アメリカで”水晶の夜”が発生する

トランプ大統領の関税政策が発動されれば、米国内の物価は急上昇し、多くの米国内企業は倒産に追い込まれ、街には失業者が溢れるだろう。ただでさえインフレに苦しむ米国民に更なる困難が襲い、貧富の格差は一層拡大する事だろう。

トランプ大統領は、「移民がペットを食べている」とか、「20フィートの高さからボーリングの球をボンネットに落として凹めば検査に通らない」(この試験方法で凹まないのは米国製のエイブラムス戦車くらいだろう(笑))とか、根拠不明、出所不明の発言を繰り返しているが、今後米国内での貧富の格差が拡大した時に、このような不用意な発言をすれば、移民やマイノリティーに対して”水晶の夜(Kristallnacht)”が発生する事になるだろう。

トランプ暴落で儲けたのは誰だ?

トランプ大統領の関税政策の余波で世界の株価が暴落している。株価の暴落は企業の資産価値の目減りであり企業としては大問題であり、私の年金運用も心配だが、株式市場はゼロサムであり、株を単に金儲けの手段として売り買いしている投資家にとっては、損をしている投資家もいれば得をしている投資家もいる。

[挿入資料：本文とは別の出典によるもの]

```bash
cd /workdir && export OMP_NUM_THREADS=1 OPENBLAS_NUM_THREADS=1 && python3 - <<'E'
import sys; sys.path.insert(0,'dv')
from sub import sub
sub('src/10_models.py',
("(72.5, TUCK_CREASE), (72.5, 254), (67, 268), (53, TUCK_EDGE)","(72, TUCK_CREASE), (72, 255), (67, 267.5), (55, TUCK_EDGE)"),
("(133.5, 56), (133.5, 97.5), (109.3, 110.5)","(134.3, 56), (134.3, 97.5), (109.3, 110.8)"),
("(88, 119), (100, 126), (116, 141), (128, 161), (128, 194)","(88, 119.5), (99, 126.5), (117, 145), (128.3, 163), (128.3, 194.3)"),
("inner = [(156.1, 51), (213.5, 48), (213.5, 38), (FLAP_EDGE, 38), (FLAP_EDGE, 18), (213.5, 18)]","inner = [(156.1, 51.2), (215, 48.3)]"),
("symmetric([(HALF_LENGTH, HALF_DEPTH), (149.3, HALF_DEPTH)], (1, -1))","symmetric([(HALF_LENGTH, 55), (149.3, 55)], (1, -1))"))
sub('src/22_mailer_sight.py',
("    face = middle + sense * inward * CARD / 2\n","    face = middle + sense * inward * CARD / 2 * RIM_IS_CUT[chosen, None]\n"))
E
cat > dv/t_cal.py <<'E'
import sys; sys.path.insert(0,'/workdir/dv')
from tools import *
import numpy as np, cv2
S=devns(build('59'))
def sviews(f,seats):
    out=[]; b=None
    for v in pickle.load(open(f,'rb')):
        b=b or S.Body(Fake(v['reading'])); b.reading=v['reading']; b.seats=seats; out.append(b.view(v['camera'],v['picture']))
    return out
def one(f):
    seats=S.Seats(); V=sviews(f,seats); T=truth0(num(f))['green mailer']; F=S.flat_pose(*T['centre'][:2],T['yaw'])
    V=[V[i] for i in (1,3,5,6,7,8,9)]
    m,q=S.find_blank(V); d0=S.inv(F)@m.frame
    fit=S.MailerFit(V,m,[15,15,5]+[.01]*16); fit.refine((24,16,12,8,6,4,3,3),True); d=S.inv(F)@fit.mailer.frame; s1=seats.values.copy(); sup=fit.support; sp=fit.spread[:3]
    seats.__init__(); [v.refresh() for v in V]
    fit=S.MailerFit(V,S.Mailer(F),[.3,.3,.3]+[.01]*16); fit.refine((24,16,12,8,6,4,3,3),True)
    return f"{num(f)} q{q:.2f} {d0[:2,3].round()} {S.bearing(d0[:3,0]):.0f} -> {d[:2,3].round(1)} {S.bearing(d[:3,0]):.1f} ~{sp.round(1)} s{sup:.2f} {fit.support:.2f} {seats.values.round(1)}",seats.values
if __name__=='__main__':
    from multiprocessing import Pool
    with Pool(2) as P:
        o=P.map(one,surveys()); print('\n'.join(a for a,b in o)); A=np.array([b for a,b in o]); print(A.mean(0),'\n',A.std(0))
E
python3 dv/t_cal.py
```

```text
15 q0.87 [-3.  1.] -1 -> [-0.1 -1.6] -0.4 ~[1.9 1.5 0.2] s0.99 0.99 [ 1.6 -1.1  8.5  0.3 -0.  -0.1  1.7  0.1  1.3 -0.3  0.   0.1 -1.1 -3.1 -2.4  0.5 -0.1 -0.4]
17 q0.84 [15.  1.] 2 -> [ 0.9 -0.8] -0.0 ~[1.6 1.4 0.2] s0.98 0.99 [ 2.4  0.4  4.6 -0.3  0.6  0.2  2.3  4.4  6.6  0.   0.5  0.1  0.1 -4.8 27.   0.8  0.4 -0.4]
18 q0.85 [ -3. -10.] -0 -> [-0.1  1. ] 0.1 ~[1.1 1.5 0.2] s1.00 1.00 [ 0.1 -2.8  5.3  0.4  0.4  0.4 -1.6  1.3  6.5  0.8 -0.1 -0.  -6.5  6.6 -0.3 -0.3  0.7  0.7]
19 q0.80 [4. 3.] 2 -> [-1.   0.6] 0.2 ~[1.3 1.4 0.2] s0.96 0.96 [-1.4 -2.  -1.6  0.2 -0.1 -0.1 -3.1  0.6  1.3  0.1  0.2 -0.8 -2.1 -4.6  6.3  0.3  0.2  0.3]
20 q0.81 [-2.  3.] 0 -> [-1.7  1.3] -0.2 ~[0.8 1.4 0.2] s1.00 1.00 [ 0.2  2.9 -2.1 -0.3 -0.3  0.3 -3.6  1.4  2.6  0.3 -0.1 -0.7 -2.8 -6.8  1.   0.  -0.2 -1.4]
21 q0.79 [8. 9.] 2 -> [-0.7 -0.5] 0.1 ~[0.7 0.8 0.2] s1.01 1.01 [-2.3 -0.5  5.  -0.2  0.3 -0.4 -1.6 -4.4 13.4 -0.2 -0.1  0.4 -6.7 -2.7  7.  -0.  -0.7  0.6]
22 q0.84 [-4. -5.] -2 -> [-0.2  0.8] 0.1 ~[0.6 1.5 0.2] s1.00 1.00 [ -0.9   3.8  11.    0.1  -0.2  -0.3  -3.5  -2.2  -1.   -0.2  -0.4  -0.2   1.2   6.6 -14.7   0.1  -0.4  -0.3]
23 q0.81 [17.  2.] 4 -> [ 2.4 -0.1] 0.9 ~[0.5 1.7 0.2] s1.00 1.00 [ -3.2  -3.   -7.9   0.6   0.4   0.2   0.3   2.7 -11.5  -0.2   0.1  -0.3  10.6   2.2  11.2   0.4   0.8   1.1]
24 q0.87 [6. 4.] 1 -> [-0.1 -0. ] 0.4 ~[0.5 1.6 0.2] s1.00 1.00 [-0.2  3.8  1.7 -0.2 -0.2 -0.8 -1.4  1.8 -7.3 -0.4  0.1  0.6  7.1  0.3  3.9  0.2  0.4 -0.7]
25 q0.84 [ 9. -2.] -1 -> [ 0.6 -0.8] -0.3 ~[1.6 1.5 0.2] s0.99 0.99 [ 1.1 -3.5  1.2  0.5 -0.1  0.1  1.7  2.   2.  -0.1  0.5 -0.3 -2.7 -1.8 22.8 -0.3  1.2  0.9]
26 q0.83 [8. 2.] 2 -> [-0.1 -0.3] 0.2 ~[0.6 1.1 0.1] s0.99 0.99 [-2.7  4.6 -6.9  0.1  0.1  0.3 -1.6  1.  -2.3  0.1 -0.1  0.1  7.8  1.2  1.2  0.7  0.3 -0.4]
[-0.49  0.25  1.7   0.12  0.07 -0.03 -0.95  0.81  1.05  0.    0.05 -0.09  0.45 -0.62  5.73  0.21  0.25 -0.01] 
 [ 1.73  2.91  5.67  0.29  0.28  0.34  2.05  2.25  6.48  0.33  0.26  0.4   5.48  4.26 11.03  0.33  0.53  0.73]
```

ジョセフ・ケネディは米国第35代大統領ジョン・F・ケネディの実の父であるが、大暴落による世界恐慌時に上手く売り抜けて、巨万の富を手にしている。この豊富な資金が後に息子を大統領に押し上げる原資となった。

お恐らくトランプの周辺にも今回の株価暴落で大儲けした人は居るはずだ。

トランプの壮大な実験

私は一応理工系の大学を卒業している。科学の分野においては先ず現実に起きている事象を良く観察し、何故そのような事象が発生するのか仮説を立て、その仮説で正しく事象を再現できるか実証実験を行い、種々の実験を通して仮説が正しい事が証明できれば、その仮説は定説となり理論となる。

経済の分野において、現実の経済動向を観察して仮説を立てることは可能であるが、余りにも規模が大きすぎて現実に実験することは出来ない。総ての経済理論は実は仮説で終わっている。これまでもマル経や近経など種々の経済論は提唱されて来たが、実際の経済活動を正しく証明している様には見えない。経済学を研究している人々の非難は承知で言うが、経済学は仮設の段階で終わっており、現実には証明されておらず、科学とは成っていない。

今回アメリカのトランプ大統領は「関税によりアメリカ経済を復興できる」との仮説を立て、その証明に向けて国家を挙げて壮大な実験を始めようとしている。その仮説が無残に破綻するか、正しいと証明できるか興味深い処である。